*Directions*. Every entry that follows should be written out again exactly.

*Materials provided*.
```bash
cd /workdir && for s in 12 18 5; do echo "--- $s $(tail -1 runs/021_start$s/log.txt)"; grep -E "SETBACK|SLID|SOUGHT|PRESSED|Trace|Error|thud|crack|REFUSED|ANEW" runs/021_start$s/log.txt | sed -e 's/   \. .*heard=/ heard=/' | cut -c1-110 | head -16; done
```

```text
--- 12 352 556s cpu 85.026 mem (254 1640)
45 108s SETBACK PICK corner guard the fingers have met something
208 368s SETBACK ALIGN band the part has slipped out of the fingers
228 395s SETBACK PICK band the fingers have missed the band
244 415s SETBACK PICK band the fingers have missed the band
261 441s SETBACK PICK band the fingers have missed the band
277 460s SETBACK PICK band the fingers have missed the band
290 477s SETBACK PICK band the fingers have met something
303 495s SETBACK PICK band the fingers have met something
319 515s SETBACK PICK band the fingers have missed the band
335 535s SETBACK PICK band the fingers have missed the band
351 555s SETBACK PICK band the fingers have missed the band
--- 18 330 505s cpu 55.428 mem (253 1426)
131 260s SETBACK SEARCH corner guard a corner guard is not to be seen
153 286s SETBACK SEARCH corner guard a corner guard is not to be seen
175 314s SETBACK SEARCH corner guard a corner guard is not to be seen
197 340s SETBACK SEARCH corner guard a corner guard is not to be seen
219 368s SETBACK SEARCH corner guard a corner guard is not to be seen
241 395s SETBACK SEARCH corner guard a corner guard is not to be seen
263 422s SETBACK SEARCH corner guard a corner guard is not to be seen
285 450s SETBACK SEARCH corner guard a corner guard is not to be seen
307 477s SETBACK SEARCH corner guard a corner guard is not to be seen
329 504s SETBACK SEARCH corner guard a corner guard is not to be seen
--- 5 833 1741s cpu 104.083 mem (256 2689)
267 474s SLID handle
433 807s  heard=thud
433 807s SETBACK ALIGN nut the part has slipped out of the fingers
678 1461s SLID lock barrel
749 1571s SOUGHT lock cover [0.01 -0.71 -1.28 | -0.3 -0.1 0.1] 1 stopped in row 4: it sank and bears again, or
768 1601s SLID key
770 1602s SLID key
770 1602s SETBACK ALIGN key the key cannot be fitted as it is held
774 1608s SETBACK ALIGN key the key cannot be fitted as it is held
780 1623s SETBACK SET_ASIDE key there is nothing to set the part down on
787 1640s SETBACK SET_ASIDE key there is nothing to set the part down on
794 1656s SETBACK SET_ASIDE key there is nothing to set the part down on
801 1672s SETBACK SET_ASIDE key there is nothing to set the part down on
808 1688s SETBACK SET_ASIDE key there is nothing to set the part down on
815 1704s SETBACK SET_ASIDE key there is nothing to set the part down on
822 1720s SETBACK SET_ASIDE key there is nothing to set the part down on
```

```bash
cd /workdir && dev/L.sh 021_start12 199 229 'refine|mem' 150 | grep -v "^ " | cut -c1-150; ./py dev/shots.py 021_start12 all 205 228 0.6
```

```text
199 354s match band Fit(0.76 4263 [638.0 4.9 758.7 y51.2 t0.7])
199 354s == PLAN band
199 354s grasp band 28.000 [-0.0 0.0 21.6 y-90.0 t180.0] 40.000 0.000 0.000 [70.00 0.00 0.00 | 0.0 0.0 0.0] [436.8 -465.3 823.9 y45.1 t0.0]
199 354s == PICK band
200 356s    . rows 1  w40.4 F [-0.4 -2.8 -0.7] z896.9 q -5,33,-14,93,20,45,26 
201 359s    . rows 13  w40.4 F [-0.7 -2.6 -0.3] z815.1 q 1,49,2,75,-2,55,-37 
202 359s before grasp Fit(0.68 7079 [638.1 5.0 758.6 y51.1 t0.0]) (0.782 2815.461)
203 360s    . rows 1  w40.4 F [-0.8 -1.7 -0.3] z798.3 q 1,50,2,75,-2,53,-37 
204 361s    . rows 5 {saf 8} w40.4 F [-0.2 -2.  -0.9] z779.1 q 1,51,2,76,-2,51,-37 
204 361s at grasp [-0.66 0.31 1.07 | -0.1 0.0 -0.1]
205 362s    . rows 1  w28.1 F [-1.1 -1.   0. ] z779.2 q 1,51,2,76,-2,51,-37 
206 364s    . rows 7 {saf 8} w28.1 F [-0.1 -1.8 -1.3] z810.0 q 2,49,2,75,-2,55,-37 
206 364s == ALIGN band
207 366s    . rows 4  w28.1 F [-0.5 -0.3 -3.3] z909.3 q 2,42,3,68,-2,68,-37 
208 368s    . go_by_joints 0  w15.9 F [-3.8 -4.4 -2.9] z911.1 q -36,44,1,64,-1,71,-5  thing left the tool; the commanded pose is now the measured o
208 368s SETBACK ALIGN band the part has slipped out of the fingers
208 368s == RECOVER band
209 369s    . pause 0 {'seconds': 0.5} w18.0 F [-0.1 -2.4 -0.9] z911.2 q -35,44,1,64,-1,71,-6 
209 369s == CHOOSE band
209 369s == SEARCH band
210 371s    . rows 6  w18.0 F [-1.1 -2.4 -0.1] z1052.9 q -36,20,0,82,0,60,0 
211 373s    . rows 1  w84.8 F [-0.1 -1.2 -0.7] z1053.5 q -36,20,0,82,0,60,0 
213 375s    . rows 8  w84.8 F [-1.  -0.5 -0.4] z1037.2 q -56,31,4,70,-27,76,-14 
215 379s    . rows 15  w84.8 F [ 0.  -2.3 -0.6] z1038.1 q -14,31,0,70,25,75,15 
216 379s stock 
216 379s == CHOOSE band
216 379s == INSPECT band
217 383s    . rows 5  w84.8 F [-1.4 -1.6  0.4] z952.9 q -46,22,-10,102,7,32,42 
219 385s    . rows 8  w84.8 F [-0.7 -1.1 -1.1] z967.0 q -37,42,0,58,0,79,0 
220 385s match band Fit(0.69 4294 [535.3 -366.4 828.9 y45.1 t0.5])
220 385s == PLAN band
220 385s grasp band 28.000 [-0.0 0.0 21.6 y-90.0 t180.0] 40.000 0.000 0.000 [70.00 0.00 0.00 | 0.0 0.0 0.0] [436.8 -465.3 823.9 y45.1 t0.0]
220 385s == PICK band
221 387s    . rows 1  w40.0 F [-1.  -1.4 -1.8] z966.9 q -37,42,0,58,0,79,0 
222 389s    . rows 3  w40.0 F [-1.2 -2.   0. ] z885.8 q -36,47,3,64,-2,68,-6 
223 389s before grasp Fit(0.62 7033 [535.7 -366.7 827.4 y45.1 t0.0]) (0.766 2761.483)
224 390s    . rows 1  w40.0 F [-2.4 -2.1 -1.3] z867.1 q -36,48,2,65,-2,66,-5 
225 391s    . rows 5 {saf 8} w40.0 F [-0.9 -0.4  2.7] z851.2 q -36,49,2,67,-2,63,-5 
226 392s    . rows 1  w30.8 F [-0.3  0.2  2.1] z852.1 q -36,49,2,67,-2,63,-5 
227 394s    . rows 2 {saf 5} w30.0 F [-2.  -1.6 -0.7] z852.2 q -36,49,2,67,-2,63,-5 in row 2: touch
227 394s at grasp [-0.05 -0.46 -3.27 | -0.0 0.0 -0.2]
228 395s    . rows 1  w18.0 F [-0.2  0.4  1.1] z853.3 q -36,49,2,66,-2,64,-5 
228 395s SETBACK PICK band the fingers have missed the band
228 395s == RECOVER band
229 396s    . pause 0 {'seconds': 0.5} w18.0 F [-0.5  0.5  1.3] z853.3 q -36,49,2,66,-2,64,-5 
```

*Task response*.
```bash
cd /workdir && for s in 12 18 5; do echo "--- $s $(tail -1 runs/021_start$s/log.txt)"; grep -E "SETBACK|SLID|SOUGHT|PRESSED|Trace|Error|thud|crack|REFUSED|ANEW" runs/021_start$s/log.txt | sed -e 's/   \. .*heard=/ heard=/' | cut -c1-110 | head -16; done
```

```text
--- 12 352 556s cpu 85.026 mem (254 1640)
45 108s SETBACK PICK corner guard the fingers have met something
208 368s SETBACK ALIGN band the part has slipped out of the fingers
228 395s SETBACK PICK band the fingers have missed the band
244 415s SETBACK PICK band the fingers have missed the band
261 441s SETBACK PICK band the fingers have missed the band
277 460s SETBACK PICK band the fingers have missed the band
290 477s SETBACK PICK band the fingers have met something
303 495s SETBACK PICK band the fingers have met something
319 515s SETBACK PICK band the fingers have missed the band
335 535s SETBACK PICK band the fingers have missed the band
351 555s SETBACK PICK band the fingers have missed the band
--- 18 330 505s cpu 55.428 mem (253 1426)
131 260s SETBACK SEARCH corner guard a corner guard is not to be seen
153 286s SETBACK SEARCH corner guard a corner guard is not to be seen
175 314s SETBACK SEARCH corner guard a corner guard is not to be seen
197 340s SETBACK SEARCH corner guard a corner guard is not to be seen
219 368s SETBACK SEARCH corner guard a corner guard is not to be seen
241 395s SETBACK SEARCH corner guard a corner guard is not to be seen
263 422s SETBACK SEARCH corner guard a corner guard is not to be seen
285 450s SETBACK SEARCH corner guard a corner guard is not to be seen
307 477s SETBACK SEARCH corner guard a corner guard is not to be seen
329 504s SETBACK SEARCH corner guard a corner guard is not to be seen
--- 5 833 1741s cpu 104.083 mem (256 2689)
267 474s SLID handle
433 807s  heard=thud
433 807s SETBACK ALIGN nut the part has slipped out of the fingers
678 1461s SLID lock barrel
749 1571s SOUGHT lock cover [0.01 -0.71 -1.28 | -0.3 -0.1 0.1] 1 stopped in row 4: it sank and bears again, or
768 1601s SLID key
770 1602s SLID key
770 1602s SETBACK ALIGN key the key cannot be fitted as it is held
774 1608s SETBACK ALIGN key the key cannot be fitted as it is held
780 1623s SETBACK SET_ASIDE key there is nothing to set the part down on
787 1640s SETBACK SET_ASIDE key there is nothing to set the part down on
794 1656s SETBACK SET_ASIDE key there is nothing to set the part down on
801 1672s SETBACK SET_ASIDE key there is nothing to set the part down on
808 1688s SETBACK SET_ASIDE key there is nothing to set the part down on
815 1704s SETBACK SET_ASIDE key there is nothing to set the part down on
822 1720s SETBACK SET_ASIDE key there is nothing to set the part down on
```

```bash
cd /workdir && dev/L.sh 021_start12 199 229 'refine|mem' 150 | grep -v "^ " | cut -c1-150; ./py dev/shots.py 021_start12 all 205 228 0.6
```

```text
199 354s match band Fit(0.76 4263 [638.0 4.9 758.7 y51.2 t0.7])
199 354s == PLAN band
199 354s grasp band 28.000 [-0.0 0.0 21.6 y-90.0 t180.0] 40.000 0.000 0.000 [70.00 0.00 0.00 | 0.0 0.0 0.0] [436.8 -465.3 823.9 y45.1 t0.0]
199 354s == PICK band
200 356s    . rows 1  w40.4 F [-0.4 -2.8 -0.7] z896.9 q -5,33,-14,93,20,45,26 
201 359s    . rows 13  w40.4 F [-0.7 -2.6 -0.3] z815.1 q 1,49,2,75,-2,55,-37 
202 359s before grasp Fit(0.68 7079 [638.1 5.0 758.6 y51.1 t0.0]) (0.782 2815.461)
203 360s    . rows 1  w40.4 F [-0.8 -1.7 -0.3] z798.3 q 1,50,2,75,-2,53,-37 
204 361s    . rows 5 {saf 8} w40.4 F [-0.2 -2.  -0.9] z779.1 q 1,51,2,76,-2,51,-37 
204 361s at grasp [-0.66 0.31 1.07 | -0.1 0.0 -0.1]
205 362s    . rows 1  w28.1 F [-1.1 -1.   0. ] z779.2 q 1,51,2,76,-2,51,-37 
206 364s    . rows 7 {saf 8} w28.1 F [-0.1 -1.8 -1.3] z810.0 q 2,49,2,75,-2,55,-37 
206 364s == ALIGN band
207 366s    . rows 4  w28.1 F [-0.5 -0.3 -3.3] z909.3 q 2,42,3,68,-2,68,-37 
208 368s    . go_by_joints 0  w15.9 F [-3.8 -4.4 -2.9] z911.1 q -36,44,1,64,-1,71,-5  thing left the tool; the commanded pose is now the measured o
208 368s SETBACK ALIGN band the part has slipped out of the fingers
208 368s == RECOVER band
209 369s    . pause 0 {'seconds': 0.5} w18.0 F [-0.1 -2.4 -0.9] z911.2 q -35,44,1,64,-1,71,-6 
209 369s == CHOOSE band
209 369s == SEARCH band
210 371s    . rows 6  w18.0 F [-1.1 -2.4 -0.1] z1052.9 q -36,20,0,82,0,60,0 
211 373s    . rows 1  w84.8 F [-0.1 -1.2 -0.7] z1053.5 q -36,20,0,82,0,60,0 
213 375s    . rows 8  w84.8 F [-1.  -0.5 -0.4] z1037.2 q -56,31,4,70,-27,76,-14 
215 379s    . rows 15  w84.8 F [ 0.  -2.3 -0.6] z1038.1 q -14,31,0,70,25,75,15 
216 379s stock 
216 379s == CHOOSE band
216 379s == INSPECT band
217 383s    . rows 5  w84.8 F [-1.4 -1.6  0.4] z952.9 q -46,22,-10,102,7,32,42 
219 385s    . rows 8  w84.8 F [-0.7 -1.1 -1.1] z967.0 q -37,42,0,58,0,79,0 
220 385s match band Fit(0.69 4294 [535.3 -366.4 828.9 y45.1 t0.5])
220 385s == PLAN band
220 385s grasp band 28.000 [-0.0 0.0 21.6 y-90.0 t180.0] 40.000 0.000 0.000 [70.00 0.00 0.00 | 0.0 0.0 0.0] [436.8 -465.3 823.9 y45.1 t0.0]
220 385s == PICK band
221 387s    . rows 1  w40.0 F [-1.  -1.4 -1.8] z966.9 q -37,42,0,58,0,79,0 
222 389s    . rows 3  w40.0 F [-1.2 -2.   0. ] z885.8 q -36,47,3,64,-2,68,-6 
223 389s before grasp Fit(0.62 7033 [535.7 -366.7 827.4 y45.1 t0.0]) (0.766 2761.483)
224 390s    . rows 1  w40.0 F [-2.4 -2.1 -1.3] z867.1 q -36,48,2,65,-2,66,-5 
225 391s    . rows 5 {saf 8} w40.0 F [-0.9 -0.4  2.7] z851.2 q -36,49,2,67,-2,63,-5 
226 392s    . rows 1  w30.8 F [-0.3  0.2  2.1] z852.1 q -36,49,2,67,-2,63,-5 
227 394s    . rows 2 {saf 5} w30.0 F [-2.  -1.6 -0.7] z852.2 q -36,49,2,67,-2,63,-5 in row 2: touch
227 394s at grasp [-0.05 -0.46 -3.27 | -0.0 0.0 -0.2]
228 395s    . rows 1  w18.0 F [-0.2  0.4  1.1] z853.3 q -36,49,2,66,-2,64,-5 
228 395s SETBACK PICK band the fingers have missed the band
228 395s == RECOVER band
229 396s    . pause 0 {'seconds': 0.5} w18.0 F [-0.5  0.5  1.3] z853.3 q -36,49,2,66,-2,64,-5 
```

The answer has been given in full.